マタイの福音書13章53〜58節

「主イエスにつまずく時」

 

 主イエスは郷里の会堂でみことばを語られた。人々はイエスの説教に神の存在を強く感じて驚いたが、主イエスにつまずいてしまう。その理由は、人々がイエスをよく知っていると思っていたからである。イエスは大工の息子で、母はマリヤ、兄弟たちも妹たちもよく知っていると人々は思った。人々は主イエスを神からの救い主として見ることができず、知り合いと見てしまった。

 

 私たちは、知っていると思うことに対して、信じて従うのが難しく感じる時があるのではないか。
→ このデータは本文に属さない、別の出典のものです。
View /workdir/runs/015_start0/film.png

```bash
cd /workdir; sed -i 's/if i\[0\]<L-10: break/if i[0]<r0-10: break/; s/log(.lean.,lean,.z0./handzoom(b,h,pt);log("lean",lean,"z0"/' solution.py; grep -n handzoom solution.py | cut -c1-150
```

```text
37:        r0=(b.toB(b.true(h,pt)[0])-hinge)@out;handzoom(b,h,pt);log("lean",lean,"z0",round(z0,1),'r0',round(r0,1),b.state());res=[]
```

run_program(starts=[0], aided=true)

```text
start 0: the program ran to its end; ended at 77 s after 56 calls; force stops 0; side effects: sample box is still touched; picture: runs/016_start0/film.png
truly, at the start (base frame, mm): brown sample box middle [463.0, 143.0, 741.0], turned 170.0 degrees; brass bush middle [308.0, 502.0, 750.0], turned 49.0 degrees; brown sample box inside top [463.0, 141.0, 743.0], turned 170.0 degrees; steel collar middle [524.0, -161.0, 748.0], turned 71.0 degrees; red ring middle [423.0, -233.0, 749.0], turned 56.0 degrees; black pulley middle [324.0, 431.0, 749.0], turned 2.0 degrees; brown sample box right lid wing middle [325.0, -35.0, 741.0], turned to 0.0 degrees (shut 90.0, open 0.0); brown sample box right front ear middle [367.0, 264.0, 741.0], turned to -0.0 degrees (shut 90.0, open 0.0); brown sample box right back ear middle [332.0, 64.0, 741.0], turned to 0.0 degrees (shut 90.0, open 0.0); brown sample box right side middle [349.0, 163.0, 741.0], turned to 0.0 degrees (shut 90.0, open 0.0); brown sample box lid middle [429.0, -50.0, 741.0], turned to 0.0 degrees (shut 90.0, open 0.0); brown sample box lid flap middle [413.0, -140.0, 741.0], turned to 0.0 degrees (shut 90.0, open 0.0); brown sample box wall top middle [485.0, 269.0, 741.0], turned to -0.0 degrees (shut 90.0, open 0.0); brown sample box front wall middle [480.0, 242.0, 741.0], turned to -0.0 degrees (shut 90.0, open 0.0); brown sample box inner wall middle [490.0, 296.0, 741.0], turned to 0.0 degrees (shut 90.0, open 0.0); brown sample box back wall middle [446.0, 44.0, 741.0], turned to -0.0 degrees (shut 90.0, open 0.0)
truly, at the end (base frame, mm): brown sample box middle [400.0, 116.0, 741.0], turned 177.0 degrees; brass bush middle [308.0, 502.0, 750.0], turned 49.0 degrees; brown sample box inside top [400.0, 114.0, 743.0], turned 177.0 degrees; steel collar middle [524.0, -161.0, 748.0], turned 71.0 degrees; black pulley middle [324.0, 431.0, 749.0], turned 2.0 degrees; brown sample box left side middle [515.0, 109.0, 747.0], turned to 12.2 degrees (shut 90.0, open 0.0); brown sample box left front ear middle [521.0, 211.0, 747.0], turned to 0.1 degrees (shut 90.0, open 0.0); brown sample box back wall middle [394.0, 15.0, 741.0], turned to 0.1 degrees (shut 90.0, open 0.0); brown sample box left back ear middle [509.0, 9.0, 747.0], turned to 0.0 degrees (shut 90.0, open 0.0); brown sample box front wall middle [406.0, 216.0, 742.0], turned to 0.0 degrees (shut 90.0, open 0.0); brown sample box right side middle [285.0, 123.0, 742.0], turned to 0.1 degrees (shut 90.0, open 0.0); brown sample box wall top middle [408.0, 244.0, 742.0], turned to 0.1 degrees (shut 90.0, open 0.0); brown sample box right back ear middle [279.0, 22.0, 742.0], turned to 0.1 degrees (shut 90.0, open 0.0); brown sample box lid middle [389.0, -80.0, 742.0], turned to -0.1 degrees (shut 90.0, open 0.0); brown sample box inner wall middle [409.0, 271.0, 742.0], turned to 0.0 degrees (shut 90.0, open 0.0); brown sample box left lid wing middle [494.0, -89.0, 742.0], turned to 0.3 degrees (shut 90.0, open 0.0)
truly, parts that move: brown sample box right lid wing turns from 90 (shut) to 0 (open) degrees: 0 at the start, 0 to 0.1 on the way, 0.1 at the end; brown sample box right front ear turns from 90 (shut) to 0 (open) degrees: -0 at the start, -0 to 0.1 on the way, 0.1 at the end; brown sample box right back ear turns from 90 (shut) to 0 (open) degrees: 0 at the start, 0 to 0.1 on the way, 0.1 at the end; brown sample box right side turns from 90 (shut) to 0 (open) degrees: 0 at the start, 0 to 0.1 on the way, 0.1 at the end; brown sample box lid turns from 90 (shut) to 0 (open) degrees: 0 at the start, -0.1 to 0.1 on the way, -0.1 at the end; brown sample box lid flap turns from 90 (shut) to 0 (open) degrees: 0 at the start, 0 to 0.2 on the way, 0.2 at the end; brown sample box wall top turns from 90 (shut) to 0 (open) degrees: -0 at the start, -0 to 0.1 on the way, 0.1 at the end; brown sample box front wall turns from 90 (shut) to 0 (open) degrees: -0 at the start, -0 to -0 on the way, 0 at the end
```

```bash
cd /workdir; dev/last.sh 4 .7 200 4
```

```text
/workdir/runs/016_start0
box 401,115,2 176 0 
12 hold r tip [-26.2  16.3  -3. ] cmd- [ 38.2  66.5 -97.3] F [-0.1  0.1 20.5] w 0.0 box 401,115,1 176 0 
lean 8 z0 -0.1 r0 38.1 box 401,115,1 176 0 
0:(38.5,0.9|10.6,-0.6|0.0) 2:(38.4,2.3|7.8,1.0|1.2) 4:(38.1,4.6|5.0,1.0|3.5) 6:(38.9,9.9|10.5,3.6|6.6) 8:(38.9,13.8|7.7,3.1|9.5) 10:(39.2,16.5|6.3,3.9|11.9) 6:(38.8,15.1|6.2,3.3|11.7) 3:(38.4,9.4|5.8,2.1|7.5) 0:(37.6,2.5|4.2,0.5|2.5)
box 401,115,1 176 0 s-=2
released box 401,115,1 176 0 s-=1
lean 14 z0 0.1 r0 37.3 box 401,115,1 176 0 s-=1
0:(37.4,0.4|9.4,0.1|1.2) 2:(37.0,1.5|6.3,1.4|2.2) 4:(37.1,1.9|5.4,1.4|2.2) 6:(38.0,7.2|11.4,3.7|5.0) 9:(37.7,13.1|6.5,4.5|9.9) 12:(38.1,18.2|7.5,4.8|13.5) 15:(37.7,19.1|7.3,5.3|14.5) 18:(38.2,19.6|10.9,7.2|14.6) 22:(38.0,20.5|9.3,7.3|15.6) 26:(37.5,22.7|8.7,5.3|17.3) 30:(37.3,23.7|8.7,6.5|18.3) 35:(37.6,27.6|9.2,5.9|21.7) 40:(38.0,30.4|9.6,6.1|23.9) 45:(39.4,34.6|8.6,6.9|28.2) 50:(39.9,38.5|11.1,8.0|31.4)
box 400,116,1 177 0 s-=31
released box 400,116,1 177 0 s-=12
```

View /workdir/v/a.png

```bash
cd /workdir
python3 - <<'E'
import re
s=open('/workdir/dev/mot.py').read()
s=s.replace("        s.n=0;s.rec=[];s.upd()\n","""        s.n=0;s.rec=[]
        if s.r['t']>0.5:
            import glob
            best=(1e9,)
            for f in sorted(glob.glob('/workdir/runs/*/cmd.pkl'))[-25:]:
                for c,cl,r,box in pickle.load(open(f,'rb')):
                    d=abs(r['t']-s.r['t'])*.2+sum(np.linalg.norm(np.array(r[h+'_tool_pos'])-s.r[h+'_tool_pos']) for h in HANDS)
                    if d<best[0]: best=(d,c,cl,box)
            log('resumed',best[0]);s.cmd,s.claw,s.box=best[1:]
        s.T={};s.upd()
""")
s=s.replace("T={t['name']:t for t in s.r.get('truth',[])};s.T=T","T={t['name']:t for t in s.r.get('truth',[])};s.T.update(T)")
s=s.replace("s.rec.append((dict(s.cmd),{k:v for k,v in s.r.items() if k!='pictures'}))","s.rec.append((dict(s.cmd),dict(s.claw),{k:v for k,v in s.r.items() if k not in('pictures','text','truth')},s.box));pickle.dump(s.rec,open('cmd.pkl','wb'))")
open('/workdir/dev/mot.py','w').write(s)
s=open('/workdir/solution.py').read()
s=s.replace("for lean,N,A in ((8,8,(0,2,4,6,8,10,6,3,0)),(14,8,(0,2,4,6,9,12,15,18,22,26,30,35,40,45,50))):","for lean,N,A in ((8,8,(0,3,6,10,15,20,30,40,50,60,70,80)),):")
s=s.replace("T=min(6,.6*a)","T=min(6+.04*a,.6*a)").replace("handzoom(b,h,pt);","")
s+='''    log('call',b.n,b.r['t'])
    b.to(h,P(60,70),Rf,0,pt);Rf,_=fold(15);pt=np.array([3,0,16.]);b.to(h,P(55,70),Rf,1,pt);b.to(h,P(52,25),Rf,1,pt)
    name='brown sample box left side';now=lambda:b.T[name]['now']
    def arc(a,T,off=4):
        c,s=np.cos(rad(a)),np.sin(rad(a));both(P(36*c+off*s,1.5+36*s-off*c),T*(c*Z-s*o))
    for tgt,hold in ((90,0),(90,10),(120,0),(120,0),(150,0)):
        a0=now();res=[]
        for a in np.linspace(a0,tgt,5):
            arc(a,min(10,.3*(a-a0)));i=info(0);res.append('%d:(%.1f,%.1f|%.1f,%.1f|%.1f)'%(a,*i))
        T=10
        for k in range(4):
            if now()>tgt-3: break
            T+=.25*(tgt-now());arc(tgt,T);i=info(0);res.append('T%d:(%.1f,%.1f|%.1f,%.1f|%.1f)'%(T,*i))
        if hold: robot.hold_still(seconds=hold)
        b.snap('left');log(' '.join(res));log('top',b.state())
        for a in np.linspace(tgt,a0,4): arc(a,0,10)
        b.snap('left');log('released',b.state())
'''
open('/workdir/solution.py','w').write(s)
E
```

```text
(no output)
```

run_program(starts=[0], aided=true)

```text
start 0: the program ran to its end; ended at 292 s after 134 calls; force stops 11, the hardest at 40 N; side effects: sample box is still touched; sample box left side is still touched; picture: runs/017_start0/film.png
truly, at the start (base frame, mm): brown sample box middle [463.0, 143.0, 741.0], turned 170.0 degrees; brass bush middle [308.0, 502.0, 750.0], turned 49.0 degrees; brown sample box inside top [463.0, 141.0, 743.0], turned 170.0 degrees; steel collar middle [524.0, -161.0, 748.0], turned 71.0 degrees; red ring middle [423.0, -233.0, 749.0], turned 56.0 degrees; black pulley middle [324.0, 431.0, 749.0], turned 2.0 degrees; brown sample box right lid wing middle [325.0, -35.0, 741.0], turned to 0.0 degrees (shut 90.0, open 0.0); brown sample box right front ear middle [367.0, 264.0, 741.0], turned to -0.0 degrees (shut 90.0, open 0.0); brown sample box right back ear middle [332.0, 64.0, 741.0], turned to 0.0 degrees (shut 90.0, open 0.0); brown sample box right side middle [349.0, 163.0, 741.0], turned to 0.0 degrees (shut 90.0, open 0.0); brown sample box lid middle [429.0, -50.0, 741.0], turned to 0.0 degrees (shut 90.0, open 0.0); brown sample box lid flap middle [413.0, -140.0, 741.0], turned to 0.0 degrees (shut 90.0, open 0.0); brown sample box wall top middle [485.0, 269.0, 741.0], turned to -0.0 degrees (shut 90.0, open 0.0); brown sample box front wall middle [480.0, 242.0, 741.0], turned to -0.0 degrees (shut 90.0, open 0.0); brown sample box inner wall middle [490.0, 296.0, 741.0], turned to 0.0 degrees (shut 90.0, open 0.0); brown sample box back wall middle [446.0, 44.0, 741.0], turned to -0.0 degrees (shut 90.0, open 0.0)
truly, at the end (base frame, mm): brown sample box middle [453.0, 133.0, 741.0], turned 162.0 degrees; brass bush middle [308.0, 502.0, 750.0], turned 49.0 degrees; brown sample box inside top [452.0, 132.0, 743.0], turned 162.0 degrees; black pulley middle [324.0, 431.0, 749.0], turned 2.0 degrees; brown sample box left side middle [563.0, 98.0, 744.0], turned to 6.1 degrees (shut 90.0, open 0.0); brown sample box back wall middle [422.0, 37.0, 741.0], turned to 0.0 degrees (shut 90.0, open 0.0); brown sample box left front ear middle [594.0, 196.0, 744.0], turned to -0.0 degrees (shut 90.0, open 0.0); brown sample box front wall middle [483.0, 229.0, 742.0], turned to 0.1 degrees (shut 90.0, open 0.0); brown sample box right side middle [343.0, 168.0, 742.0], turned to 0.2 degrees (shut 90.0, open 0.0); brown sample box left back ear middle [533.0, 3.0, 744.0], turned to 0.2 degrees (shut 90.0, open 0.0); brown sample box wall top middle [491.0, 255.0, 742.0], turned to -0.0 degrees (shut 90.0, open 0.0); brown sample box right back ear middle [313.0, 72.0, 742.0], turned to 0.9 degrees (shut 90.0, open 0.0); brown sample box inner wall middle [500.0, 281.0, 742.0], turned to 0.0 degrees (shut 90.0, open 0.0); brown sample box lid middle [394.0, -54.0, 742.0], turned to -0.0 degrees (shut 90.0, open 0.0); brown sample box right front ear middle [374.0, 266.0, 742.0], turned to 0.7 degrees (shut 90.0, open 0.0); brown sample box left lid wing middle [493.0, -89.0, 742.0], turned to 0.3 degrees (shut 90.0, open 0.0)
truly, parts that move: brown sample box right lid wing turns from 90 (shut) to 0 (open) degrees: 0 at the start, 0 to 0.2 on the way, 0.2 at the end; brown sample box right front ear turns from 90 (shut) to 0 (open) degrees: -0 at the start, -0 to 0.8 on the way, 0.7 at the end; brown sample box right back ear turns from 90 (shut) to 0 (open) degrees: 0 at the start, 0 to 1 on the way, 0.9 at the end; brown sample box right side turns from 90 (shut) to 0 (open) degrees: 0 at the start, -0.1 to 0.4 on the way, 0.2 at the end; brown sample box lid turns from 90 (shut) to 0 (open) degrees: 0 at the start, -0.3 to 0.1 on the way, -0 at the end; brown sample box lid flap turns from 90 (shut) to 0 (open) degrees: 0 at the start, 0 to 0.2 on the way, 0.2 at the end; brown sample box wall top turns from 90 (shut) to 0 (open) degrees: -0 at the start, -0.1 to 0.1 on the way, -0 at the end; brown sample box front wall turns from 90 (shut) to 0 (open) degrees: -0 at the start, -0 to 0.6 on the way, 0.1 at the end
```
たとえば「隣人を愛しなさい」と説かれると難しいと思う。それは、自分が相手のことをよく知っているからである。よく知る故に、“あんな人を愛せない”とか“あの人を愛するなんて無理だ”と抵抗を感じてしまう。

 

 つまずくことは誰にでも起こり得るが、つまずきは信仰を学ぶ機会となる。たとえば、みことばに助けられて、自分がよく知る相手を“神が私に出会わせてくださった人”と見ることができれば、そこから神さまに従ってみようと思い直すことができる。

 

 ペテロは弟子になる前、漁師をしていた。ある時、主イエスから「深みに漕ぎ出して、網をおろして魚をとりなさい」と言われた。ペテロは思わずこう言った。「先生、私たちは夜通し働きましたが、何一つとれませんでした。」事実、徹夜で働いたが不漁だったのである。ペテロは“こういう日は魚が取れない”とわかっていたが、自分の認識を手放して言った。「でもおことばどおり、網をおろしてみましょう。」すると大漁になった。知っているという認識を手放して、みことばを握る幸いを教えられる。

 

 知っているという認識を握りしめるのは、自分の部屋に閉じこもってしまうのに似ている。主イエスは戸の外でノックするように、みことばを通して語ってくださる。私たちは知っているという自分の認識を手放し、主イエスを心に迎え入れることを、主イエスは願っておられる。主イエスの兄弟たちはこの時は主イエスにつまずいてしまったが、復活の主イエスにお会いして信じるように導かれた。自分の頑なさの故につまずきやすい私たちであるが、心を開いて主イエスを迎え入れるよう導かれたい。